Но, спустившись на равнину, мы не нашли ни одного черепка. Напрасно машина металась то на запад, то на восток, напрасно я бродил часами, опустив глаза в землю. Мы осмотрели огромную площадь и не нашли ничего. Возникла новая загадка (не много ли?): почему кочевники били свою посуду только на высоких местах? Такая постановка проблемы была абсурдна, и мы перестроили ее так: почему мы находим керамику до X в. только на высоте?.. К счастью, мы отмечали нивелирным ходом, привязываясь к ближайшим отметкам по карте, все сделанные нами находки не ниже минус 18 м абсолютной высоты. Ответ на это мог быть двоякий: либо уровень Каспийского моря в первом тысячелетии был так высок, либо после X в. произошла трансгрессия – наступление моря на сушу,– сменившаяся позже регрессией – отступлением моря. Против первой гипотезы говорили факты. В 1234 г. около Баку был сооружен бастион, фундамент которого находился на абсолютной отметке минус 32 м
[3]. Позднее он был затоплен и только теперь поднимается из воды. Но ведь строили-то его на сухом месте! Значит, колебания уровня Каспия, отмеченные географами, происходили в историческое время и не могли не влиять на судьбу прикаспийских народов. Не здесь ли разгадка «хазарской тайны»?
Но ход наших мыслей и работ был прерван внезапным приключением, которое совсем не нужно путешественникам; я так радовался, что мы до сих пор обходились без приключений!
В то время, когда А. А. Алексин и я, остановившись в километре от моря глубиной 2 м перед густой стеной камыша, наносили на карту полученные данные, вычерчивали разрезы выкопанного нами шурфа и надеялись, что наш шофер Федотыч, ушедший в камыши с дробовиком, принесет на обед несколько уток, пол в палатке стал сырым.
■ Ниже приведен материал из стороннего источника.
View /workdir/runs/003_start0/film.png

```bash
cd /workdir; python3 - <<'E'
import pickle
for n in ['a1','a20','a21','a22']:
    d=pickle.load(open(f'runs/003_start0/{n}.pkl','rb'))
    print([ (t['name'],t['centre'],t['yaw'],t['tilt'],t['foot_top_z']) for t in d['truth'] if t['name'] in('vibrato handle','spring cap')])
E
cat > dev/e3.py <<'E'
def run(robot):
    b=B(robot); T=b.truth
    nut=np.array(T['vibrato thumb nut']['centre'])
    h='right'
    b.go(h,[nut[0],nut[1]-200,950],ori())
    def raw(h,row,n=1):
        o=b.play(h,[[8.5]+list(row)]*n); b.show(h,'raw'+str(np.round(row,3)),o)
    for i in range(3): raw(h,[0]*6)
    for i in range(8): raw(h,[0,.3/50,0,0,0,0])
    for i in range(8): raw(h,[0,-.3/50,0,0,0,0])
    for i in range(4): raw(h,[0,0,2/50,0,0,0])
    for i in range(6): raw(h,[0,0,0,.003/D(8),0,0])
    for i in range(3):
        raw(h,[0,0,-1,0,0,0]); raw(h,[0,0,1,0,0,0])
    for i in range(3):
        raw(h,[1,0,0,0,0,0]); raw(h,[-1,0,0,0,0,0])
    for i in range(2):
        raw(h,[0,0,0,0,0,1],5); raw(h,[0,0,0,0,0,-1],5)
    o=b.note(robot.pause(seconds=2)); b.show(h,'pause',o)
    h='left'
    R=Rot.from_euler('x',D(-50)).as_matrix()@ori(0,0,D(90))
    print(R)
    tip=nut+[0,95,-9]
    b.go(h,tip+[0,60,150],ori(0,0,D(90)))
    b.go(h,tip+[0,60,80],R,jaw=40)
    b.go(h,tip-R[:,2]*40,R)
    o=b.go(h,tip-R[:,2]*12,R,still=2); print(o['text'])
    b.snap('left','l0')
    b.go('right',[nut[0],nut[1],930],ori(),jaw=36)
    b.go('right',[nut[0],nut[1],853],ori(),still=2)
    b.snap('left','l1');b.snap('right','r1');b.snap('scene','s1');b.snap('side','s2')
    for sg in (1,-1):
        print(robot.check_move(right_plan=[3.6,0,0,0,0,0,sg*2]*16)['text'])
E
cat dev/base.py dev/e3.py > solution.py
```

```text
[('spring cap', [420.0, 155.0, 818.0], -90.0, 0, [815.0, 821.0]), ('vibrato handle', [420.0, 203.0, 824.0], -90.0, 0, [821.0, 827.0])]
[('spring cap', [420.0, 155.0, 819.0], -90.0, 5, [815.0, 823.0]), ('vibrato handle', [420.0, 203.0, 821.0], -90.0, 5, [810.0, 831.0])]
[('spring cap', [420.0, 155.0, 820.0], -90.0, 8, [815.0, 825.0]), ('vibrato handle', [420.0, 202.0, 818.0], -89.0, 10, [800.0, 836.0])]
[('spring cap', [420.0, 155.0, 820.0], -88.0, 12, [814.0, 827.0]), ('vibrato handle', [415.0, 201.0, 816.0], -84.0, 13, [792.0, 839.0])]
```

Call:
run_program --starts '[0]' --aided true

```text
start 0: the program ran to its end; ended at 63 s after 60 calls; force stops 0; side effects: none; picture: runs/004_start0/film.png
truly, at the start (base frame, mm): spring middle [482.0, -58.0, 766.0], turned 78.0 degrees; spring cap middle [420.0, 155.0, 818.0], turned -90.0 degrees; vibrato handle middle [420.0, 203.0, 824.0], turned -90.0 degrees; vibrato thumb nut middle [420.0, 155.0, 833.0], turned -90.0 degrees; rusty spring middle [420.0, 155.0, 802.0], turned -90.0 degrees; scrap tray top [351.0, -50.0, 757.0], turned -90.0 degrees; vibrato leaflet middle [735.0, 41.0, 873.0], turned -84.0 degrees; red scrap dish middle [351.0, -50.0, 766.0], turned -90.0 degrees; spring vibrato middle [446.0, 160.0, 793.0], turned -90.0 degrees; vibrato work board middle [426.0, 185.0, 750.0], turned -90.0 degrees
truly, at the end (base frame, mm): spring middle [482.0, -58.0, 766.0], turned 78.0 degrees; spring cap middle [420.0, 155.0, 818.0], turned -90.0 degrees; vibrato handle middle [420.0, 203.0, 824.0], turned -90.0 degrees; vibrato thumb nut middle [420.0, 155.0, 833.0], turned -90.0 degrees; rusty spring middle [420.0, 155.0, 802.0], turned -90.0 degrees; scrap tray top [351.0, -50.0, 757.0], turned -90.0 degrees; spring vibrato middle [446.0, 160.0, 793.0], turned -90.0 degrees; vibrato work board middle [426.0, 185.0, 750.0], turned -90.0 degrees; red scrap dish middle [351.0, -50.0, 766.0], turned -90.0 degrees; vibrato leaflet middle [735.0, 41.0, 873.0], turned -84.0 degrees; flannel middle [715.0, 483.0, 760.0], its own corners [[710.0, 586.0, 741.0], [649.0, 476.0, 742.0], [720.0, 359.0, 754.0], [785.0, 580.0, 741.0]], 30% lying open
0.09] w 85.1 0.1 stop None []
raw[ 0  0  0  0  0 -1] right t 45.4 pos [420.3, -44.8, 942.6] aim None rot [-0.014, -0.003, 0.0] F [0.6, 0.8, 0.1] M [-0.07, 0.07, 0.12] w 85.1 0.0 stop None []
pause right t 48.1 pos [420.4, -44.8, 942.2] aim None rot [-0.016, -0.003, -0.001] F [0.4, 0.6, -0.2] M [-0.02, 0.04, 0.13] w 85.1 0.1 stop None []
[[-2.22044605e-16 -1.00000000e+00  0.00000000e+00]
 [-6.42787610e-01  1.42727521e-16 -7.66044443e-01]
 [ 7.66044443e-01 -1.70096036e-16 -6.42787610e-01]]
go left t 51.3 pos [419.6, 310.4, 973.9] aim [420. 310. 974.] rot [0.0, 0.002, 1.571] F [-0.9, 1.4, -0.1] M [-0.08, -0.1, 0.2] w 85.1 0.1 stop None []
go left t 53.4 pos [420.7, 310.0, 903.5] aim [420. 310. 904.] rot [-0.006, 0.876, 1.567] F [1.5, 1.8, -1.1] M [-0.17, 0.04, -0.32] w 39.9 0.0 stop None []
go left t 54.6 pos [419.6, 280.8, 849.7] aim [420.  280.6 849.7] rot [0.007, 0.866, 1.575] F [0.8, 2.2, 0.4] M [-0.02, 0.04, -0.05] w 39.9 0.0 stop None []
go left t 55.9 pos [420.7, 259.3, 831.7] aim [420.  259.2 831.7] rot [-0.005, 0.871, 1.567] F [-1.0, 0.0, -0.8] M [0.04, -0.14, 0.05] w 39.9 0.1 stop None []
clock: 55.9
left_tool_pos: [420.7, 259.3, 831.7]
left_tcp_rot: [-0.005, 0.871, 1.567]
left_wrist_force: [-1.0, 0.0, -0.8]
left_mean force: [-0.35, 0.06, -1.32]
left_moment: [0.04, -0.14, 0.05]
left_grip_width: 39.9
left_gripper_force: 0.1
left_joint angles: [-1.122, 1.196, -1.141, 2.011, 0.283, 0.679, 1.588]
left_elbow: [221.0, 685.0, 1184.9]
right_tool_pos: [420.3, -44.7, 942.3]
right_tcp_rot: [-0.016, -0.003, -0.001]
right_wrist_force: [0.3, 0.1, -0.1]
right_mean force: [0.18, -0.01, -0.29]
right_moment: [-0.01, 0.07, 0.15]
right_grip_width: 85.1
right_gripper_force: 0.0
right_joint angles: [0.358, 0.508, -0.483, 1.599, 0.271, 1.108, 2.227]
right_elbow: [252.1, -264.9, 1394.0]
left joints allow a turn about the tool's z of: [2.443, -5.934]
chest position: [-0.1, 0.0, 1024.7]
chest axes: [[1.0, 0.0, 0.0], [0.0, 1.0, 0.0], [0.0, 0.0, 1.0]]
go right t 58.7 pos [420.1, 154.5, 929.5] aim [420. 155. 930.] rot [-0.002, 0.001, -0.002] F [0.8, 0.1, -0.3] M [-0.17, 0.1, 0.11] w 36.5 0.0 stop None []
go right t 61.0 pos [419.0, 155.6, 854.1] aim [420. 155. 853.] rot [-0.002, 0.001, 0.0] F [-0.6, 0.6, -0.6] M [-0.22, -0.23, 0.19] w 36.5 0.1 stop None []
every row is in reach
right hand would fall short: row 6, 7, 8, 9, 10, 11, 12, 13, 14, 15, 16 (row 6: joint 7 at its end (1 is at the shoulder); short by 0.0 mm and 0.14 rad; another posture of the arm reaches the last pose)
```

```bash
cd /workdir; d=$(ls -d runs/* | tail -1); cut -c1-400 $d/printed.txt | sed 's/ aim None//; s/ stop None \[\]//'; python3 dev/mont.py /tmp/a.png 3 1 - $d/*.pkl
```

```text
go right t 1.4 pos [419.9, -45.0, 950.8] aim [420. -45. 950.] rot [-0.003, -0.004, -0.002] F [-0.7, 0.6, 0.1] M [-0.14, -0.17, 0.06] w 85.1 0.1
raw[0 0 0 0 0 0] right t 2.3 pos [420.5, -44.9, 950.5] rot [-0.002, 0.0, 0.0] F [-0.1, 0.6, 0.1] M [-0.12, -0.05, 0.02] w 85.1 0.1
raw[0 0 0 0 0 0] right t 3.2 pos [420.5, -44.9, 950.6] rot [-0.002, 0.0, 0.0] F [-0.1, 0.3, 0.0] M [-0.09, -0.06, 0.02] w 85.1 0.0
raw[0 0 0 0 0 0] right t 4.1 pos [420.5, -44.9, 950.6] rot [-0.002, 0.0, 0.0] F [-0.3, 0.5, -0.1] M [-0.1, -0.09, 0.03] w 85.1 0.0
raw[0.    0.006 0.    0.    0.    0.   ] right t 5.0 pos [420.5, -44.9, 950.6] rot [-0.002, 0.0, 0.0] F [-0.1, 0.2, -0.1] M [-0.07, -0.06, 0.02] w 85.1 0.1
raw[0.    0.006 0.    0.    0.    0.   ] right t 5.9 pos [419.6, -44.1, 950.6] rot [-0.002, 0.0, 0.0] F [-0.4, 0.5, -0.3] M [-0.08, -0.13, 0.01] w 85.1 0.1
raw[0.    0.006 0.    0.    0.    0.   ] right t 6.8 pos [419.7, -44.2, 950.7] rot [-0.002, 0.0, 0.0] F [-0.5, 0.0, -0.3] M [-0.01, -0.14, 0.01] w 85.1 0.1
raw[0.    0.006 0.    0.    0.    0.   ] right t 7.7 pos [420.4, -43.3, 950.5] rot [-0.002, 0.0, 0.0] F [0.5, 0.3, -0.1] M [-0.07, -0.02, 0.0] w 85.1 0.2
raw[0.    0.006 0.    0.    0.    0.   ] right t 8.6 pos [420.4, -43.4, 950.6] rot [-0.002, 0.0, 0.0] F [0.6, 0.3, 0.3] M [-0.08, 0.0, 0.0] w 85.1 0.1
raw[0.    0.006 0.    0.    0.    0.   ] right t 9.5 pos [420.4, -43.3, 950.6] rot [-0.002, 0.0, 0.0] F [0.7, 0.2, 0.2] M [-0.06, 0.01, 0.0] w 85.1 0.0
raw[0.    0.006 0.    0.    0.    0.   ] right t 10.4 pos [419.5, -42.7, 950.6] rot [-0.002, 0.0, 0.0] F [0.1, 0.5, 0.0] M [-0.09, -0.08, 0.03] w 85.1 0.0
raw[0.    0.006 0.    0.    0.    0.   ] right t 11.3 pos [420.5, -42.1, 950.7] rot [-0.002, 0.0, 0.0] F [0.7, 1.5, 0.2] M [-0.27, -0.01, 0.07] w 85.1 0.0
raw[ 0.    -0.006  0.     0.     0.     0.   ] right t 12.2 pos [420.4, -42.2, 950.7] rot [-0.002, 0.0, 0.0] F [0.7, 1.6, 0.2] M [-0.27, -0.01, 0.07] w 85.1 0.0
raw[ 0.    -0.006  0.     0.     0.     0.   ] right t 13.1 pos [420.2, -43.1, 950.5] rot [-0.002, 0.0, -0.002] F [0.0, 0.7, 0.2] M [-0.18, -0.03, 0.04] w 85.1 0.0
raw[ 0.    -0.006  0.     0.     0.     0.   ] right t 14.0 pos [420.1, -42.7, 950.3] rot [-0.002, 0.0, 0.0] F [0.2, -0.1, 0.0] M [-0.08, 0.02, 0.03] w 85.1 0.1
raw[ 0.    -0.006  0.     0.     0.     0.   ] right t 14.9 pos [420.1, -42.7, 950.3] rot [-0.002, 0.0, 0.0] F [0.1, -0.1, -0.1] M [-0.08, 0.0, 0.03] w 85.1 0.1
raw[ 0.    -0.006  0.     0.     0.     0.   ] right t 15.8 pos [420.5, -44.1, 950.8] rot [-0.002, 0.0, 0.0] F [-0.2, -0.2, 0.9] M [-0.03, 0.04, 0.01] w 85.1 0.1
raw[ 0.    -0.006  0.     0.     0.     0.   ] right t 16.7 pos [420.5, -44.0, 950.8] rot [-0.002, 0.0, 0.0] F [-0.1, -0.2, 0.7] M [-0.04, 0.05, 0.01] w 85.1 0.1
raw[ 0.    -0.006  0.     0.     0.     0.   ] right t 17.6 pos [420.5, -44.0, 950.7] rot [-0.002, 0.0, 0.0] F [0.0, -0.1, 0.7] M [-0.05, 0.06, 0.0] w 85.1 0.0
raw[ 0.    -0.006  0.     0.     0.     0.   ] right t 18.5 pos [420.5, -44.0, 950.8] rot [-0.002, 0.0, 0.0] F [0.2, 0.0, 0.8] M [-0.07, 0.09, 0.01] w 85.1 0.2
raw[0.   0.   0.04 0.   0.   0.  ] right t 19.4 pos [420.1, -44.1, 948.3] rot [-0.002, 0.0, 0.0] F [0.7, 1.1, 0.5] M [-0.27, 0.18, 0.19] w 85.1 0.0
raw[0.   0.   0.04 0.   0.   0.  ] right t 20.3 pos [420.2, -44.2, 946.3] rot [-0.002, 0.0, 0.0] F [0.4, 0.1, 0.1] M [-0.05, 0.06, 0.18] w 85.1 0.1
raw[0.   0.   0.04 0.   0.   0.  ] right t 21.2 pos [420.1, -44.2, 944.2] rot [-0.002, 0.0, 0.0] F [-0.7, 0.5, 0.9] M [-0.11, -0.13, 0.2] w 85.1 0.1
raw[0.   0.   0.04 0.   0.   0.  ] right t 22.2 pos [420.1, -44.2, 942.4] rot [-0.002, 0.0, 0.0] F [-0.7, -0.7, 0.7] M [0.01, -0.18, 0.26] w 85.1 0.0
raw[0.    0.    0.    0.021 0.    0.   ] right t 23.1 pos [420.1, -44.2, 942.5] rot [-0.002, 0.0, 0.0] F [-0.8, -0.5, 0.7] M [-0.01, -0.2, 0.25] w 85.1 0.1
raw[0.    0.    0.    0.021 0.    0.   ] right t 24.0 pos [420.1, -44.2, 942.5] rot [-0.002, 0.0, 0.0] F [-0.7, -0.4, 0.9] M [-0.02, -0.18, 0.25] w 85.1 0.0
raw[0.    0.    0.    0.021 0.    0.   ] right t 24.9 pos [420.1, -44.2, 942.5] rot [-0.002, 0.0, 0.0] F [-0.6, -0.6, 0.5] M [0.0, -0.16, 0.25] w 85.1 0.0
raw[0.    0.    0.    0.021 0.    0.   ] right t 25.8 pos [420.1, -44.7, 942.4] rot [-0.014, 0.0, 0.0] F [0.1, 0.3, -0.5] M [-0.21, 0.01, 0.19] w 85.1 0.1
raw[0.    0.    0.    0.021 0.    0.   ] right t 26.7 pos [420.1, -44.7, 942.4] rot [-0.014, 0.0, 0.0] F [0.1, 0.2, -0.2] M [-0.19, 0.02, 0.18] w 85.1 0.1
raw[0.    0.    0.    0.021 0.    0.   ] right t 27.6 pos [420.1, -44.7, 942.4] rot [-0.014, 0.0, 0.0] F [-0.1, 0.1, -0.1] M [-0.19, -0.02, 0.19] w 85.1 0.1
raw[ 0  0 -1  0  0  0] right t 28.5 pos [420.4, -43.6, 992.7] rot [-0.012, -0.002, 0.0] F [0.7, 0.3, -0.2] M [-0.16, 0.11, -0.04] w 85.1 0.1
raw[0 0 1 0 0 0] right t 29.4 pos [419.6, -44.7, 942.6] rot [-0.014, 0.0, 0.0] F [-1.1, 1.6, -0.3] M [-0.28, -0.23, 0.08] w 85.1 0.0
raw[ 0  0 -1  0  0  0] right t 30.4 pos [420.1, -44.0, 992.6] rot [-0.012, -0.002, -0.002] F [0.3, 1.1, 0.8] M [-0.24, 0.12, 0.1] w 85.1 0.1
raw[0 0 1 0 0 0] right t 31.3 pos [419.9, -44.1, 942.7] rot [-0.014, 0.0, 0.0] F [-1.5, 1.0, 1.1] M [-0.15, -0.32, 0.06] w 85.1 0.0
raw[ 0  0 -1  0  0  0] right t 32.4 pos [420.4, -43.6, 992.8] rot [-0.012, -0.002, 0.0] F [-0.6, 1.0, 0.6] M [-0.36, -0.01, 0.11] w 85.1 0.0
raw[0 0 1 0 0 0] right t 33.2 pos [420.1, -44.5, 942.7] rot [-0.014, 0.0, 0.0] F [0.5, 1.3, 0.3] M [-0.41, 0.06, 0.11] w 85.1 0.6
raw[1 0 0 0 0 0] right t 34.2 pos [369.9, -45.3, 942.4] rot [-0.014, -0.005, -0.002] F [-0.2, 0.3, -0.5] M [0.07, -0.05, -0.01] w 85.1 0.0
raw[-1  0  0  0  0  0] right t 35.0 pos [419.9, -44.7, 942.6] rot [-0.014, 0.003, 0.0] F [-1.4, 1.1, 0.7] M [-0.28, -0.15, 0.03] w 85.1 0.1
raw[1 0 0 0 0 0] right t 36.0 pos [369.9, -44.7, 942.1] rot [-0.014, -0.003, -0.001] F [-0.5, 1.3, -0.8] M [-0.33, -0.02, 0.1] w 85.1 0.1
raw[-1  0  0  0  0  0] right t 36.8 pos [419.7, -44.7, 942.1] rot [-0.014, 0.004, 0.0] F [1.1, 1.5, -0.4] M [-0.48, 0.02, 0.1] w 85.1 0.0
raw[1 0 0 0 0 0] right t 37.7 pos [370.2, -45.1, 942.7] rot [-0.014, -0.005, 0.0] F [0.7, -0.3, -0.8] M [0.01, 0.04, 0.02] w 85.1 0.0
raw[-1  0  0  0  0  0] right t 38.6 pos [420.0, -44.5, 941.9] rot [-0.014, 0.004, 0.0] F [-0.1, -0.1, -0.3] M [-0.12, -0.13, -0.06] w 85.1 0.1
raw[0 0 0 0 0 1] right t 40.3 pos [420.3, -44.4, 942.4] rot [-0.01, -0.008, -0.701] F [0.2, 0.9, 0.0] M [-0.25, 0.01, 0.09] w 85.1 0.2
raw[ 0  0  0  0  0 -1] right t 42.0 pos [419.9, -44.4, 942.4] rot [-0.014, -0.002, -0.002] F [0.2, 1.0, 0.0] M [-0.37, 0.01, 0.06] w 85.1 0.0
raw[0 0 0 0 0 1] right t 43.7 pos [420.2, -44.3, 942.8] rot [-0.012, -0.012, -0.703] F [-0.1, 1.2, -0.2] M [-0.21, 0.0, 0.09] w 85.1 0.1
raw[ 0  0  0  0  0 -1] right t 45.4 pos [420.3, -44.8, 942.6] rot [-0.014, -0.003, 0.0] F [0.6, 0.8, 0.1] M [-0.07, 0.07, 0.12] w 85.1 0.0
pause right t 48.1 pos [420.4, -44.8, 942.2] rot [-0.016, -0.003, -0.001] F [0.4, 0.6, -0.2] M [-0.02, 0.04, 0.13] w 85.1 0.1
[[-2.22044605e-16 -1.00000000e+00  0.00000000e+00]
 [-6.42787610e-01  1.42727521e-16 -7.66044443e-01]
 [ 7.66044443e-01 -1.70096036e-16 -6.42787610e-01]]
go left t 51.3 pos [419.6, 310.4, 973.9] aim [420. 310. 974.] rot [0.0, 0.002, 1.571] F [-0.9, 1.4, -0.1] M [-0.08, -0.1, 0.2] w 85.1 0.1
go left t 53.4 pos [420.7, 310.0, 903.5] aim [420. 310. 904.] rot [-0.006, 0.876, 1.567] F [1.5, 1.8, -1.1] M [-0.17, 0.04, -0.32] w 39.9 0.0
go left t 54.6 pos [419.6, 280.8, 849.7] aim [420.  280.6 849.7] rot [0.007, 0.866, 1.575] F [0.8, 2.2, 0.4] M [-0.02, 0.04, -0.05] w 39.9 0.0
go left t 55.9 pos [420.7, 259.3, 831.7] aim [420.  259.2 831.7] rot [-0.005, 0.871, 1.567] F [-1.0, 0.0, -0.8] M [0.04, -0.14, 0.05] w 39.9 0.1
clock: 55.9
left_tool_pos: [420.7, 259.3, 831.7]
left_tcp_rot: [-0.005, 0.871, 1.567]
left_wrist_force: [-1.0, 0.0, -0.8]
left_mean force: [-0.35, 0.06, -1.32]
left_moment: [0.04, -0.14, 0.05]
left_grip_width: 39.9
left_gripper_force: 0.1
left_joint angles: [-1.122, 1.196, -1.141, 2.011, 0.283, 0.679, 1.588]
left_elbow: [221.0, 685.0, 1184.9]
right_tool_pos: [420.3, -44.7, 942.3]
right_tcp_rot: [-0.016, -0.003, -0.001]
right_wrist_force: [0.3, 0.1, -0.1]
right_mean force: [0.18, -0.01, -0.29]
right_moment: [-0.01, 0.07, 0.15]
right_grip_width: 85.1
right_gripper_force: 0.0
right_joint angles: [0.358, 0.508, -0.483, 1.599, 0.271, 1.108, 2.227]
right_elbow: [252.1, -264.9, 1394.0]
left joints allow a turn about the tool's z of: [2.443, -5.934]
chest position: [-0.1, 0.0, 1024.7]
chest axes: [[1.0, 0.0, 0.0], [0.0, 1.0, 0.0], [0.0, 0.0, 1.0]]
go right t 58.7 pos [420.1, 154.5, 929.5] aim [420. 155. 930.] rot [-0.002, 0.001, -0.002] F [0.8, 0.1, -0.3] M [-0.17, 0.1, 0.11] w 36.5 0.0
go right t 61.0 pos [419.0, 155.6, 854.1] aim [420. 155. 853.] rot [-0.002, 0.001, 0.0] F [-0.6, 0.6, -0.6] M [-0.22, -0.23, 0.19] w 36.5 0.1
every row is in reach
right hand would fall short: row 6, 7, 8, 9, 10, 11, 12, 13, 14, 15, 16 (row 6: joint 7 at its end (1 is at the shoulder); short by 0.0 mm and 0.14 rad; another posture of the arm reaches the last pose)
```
Мы вышли и увидели, что камыш слегка колышется от южного ветра – моряны, а всюду из земли выступает вода. Буквально на глазах еле заметные впадины превращались в широкие лужи. Сквозь камыши бежали струйки воды, нагоняемой ветром. А шофер Федотыч где-то увлекся охотой, и уходить, бросив его, мы не могли.
Нам стало не по себе. Мы знали, что сильный ветер с моря нагоняет воду на высоту до 2 м. Эти «ветровые нагоны» часто бывают причиной гибели охотников или зазевавшихся пастухов. К счастью, ветер на этот раз был не сильным, и мы успели свернуть палатку, нагрузить машину и дождаться Федотыча, который, когда вода залила его пятки, сообразил, что ради спасения собственной и нашей жизней надо пощадить уток. Он явился тогда, когда луговина вокруг машины покрылась зеркальной гладью воды, и, не теряя ни минуты, вскочил в кабину. Вода была нам не страшна, но хуже всего было то, что размокшая земля превращалась в грязь и машина могла в любой момент увязнуть, а тогда наши шансы на опубликование результатов экспедиции уменьшались до минимума. Федотыч проявил мастерство, доходившее до виртуозности. Машина ковыляла через лужи, почти фантастически обходила глубокие места, выкарабкивалась из топей и даже форсировала широкую ложбину, не замеченную нами, когда мы ехали к морю посуху, но за эти несколько часов ставшую водным барьером. Наконец, мы обогнали воду и машина поехала на обычной скорости. У меня было достаточно оснований для того, чтобы убедиться в мужестве и выдержке моих спутников.
Но одновременно появилась мысль – а как спасались от нагонов воды хазары, у которых не было автомобилей-вездеходов? Конечно, на лошади уехать от воды легче, чем на машине, потому что лошадь пройдет там, где автомобиль увязнет, но овцам это трудно, да и жить под вечной угрозой затопления как-то неуютно. Не значит ли это, что на плоских берегах бесполезно искать оседлые поселения, а следовательно, и тот порт, ради остатков которого мы заехали на морское дно. Очевидно, что в средние века люди как-то устраивались, но как? Да и как не похоже это обсохшее побережье на цветущие луга и заросли дельты! Если хазары обитали вокруг бугра Степана Разина, то восточная равнина была для них столь же неприглядна, как и западные степи.